Ehrlich M P, Hagl C, McCullough J N, Zhang N, Shiang H, Bodian C, Griepp R B
Departments of Cardiothoracic Surgery and Biomathematics, Mount Sinai School of Medicine, New York, NY 10029, USA.
J Thorac Cardiovasc Surg. 2001 Aug;122(2):331-8. doi: 10.1067/mtc.2001.115244.
Although retrograde cerebral perfusion is being used clinically during aortic arch surgery, whether retrograde flow perfuses the brain effectively is still uncertain.
Fourteen pigs were cooled to 20 degrees C with cardiopulmonary bypass and perfused retrogradely via the superior vena cava for 30 minutes: 7 underwent standard retrograde cerebral perfusion and 7 underwent retrograde perfusion with occlusion of the inferior vena cava. Antegrade and retrograde cerebral blood flow were calculated by quantitating fluorescent microspheres trapped in brain tissue after the animals were put to death; microspheres returning to the aortic arch, the inferior vena cava, and the descending aorta were also analyzed during retrograde cerebral perfusion.
Antegrade cerebral blood flow was 16 +/- 7.7 mL. min(-1). 100 g(-1) before retrograde cerebral perfusion and 22 +/- 6.3 mL. min(-1). 100 g(-1) before perfusion with caval occlusion (P =.14). During retrograde perfusion, calculations based on the number of microspheres trapped in the brain showed negligible flows (0.02 +/- 0.02 mL. min(-1). 100 g(-1) with retrograde cerebral perfusion and 0.04 +/- 0.02 mL. min(-1). 100 g(-1) with perfusion with caval occlusion; P =.09): only 0.01% and 0.02% of superior vena caval inflow, respectively. Less than 13% of retrograde superior vena caval inflow blood returned to the aortic arch with either technique. During retrograde cerebral perfusion, more than 90% of superior vena caval input was shunted to the inferior vena cava and was then recirculated, as indicated by rapid development of an equilibrium in microspheres between the superior and inferior venae cavae. With retrograde perfusion and inferior vena caval occlusion, less than 12% of inflow returned to the descending aorta and only 0.01% of microspheres.

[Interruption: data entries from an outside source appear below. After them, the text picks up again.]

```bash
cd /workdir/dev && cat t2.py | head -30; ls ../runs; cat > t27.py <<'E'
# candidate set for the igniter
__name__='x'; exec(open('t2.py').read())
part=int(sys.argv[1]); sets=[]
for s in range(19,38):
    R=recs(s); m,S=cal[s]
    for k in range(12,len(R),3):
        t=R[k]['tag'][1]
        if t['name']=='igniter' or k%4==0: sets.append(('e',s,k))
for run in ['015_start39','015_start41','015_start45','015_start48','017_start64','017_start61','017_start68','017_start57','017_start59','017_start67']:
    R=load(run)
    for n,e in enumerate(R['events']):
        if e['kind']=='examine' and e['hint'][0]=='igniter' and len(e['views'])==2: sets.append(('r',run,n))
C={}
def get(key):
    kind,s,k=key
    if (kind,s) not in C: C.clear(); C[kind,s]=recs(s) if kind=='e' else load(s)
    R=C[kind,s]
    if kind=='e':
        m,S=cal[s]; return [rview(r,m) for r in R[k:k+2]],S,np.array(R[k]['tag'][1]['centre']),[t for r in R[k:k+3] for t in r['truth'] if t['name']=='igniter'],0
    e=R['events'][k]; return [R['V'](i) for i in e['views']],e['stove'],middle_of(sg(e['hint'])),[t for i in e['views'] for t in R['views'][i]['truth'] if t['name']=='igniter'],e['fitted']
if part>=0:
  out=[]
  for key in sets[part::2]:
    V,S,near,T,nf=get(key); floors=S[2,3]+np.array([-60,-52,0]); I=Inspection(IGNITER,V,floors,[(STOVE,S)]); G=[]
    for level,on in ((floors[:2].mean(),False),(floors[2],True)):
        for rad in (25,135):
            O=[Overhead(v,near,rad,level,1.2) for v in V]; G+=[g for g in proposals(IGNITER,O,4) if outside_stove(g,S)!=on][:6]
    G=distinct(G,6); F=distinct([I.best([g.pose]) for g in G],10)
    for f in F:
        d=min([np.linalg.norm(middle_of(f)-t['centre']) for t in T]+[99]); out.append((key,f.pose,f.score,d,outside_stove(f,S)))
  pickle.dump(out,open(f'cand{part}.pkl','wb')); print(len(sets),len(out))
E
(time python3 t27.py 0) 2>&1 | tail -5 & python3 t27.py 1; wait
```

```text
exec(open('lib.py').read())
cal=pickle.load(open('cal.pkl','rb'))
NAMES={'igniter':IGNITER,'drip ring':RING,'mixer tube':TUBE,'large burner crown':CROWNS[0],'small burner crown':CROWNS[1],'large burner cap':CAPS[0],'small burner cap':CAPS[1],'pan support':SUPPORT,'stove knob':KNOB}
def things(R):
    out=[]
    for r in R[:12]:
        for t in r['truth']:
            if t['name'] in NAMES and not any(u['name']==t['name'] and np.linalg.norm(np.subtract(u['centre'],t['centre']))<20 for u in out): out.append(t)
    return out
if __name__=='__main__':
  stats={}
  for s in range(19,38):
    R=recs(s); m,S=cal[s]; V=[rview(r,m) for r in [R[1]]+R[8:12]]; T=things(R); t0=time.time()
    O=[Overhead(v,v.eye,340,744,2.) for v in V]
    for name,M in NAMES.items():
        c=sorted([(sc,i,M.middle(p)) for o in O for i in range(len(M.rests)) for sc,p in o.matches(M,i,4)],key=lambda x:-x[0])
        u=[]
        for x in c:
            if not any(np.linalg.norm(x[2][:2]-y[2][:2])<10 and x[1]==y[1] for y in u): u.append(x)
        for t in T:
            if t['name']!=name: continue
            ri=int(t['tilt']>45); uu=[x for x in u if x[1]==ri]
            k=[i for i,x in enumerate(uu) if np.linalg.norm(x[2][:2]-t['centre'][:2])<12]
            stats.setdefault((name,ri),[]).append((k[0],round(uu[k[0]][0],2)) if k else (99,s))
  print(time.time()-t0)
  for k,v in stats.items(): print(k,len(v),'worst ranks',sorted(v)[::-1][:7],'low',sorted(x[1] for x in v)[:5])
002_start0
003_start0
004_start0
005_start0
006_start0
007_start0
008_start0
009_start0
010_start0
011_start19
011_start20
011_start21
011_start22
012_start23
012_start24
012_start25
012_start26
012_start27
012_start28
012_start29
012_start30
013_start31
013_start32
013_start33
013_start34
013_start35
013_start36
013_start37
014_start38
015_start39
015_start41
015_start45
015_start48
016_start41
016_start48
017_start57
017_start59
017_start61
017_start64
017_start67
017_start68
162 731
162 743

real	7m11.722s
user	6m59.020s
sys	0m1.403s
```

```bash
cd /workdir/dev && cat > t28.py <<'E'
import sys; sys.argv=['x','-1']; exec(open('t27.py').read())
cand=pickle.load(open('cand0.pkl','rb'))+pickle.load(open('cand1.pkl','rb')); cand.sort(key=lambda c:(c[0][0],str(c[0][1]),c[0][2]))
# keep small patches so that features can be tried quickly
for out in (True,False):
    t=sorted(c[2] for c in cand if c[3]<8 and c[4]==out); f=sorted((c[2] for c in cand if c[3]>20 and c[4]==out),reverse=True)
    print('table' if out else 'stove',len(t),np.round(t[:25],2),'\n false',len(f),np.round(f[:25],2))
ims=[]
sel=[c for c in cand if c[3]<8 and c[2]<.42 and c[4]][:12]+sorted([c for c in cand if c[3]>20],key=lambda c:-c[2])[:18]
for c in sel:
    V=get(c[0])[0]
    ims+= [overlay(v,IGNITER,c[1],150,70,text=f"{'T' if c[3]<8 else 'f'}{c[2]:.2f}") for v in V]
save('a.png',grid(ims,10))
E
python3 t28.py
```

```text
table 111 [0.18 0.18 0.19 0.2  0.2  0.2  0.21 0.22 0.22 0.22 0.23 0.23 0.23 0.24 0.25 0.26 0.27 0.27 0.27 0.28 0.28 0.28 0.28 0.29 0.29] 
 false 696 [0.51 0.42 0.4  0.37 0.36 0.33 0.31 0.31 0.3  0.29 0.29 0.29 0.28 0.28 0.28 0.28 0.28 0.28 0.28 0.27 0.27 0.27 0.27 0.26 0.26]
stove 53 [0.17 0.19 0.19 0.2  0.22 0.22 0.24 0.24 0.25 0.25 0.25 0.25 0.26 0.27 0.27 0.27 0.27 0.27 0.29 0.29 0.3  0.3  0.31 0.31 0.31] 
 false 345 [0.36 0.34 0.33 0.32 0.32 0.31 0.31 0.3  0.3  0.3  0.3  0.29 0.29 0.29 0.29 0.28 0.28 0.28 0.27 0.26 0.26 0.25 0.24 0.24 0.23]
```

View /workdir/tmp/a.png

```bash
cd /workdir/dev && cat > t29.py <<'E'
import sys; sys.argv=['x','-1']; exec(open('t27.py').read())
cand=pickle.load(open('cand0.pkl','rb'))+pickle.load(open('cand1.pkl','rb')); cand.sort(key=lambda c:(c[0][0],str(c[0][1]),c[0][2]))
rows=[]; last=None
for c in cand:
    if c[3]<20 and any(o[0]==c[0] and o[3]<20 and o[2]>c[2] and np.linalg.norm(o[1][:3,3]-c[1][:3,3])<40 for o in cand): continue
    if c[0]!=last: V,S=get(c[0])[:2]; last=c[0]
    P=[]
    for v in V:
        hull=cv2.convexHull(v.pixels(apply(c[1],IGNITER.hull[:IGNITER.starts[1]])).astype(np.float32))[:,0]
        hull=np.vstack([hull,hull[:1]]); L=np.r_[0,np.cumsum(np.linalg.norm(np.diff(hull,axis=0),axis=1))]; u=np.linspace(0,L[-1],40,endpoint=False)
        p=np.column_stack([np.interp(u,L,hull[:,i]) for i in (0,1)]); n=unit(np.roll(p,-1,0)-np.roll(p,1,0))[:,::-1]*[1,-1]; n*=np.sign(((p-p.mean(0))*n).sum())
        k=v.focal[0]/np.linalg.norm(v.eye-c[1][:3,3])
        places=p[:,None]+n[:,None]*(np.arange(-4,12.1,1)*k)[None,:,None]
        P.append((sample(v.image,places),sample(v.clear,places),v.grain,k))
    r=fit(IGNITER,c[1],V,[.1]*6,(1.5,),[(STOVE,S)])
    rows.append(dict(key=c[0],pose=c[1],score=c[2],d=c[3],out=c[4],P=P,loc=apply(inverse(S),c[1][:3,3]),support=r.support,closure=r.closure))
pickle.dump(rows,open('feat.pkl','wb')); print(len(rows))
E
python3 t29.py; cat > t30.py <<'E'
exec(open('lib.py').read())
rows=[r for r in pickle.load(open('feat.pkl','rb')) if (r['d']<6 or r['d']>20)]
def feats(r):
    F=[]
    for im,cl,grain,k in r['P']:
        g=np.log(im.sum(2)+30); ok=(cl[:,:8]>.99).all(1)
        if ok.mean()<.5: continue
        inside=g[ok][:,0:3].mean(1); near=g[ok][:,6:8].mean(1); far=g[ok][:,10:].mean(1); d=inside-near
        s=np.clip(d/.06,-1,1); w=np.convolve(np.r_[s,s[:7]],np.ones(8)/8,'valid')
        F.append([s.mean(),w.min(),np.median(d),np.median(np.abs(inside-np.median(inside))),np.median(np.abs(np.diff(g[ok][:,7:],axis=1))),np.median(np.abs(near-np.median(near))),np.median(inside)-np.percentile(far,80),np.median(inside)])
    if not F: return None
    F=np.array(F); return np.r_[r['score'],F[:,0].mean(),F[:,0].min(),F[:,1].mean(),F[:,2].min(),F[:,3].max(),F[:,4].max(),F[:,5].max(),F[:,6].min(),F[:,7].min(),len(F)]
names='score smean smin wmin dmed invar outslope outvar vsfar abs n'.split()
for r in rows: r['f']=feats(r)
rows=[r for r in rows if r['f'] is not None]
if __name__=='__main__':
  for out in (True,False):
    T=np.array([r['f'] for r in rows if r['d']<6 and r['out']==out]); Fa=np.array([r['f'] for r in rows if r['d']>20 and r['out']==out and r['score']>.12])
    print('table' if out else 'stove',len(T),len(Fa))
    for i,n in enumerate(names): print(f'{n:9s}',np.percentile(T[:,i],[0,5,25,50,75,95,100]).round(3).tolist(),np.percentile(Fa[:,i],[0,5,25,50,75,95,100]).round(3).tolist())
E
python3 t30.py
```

The paucity of microspheres trapped within the brain indicates that retrograde cerebral perfusion, either alone or combined with inferior vena caval occlusion, does not provide sufficient cerebral capillary perfusion to confer any metabolic benefit. The slightly improved outcome previously reported with retrograde cerebral perfusion during prolonged circulatory arrest in this model may be a consequence of enhanced cooling resulting from perfusion of nonbrain capillaries and from venoarterial and venovenous shunting.
尽管在主动脉弓手术中临床上正在使用逆行脑灌注,但逆行血流是否能有效地灌注大脑仍不确定。
14只猪通过体外循环冷却至20摄氏度,并通过上腔静脉逆行灌注30分钟:7只接受标准逆行脑灌注,7只接受下腔静脉闭塞的逆行灌注。在动物处死后脑组织中捕获的荧光微球定量计算顺行和逆行脑血流量;在逆行脑灌注期间还分析了返回主动脉弓、下腔静脉和降主动脉的微球。
逆行脑灌注前顺行脑血流量为16±7.7 mL·min⁻¹·100 g⁻¹,下腔静脉闭塞灌注前为22±6.3 mL·min⁻¹·100 g⁻¹(P = 0.14)。在逆行灌注期间,根据捕获在脑内的微球数量计算显示血流量可忽略不计(逆行脑灌注时为0.02±0.02 mL·min⁻¹·100 g⁻¹,下腔静脉闭塞灌注时为0.04±0.02 mL·min⁻¹·100 g⁻¹;P = 0.09):分别仅占上腔静脉流入量的0.01%和0.02%。两种技术中,逆行上腔静脉流入血返回主动脉弓的比例均不到13%。在逆行脑灌注期间,超过90%的上腔静脉输入血流被分流至下腔静脉,然后再循环,这由上、下腔静脉之间微球的快速平衡发展所表明。在逆行灌注和下腔静脉闭塞时,不到12%的流入血流返回降主动脉,微球仅占0.01%。
脑内捕获的微球数量稀少表明,单独的逆行脑灌注或与下腔静脉闭塞联合使用,均不能提供足够的脑毛细血管灌注以带来任何代谢益处。先前在该模型中长时间循环骤停期间逆行脑灌注报告的结果略有改善,可能是由于非脑毛细血管灌注以及动静脉和静脉静脉分流导致的冷却增强的结果。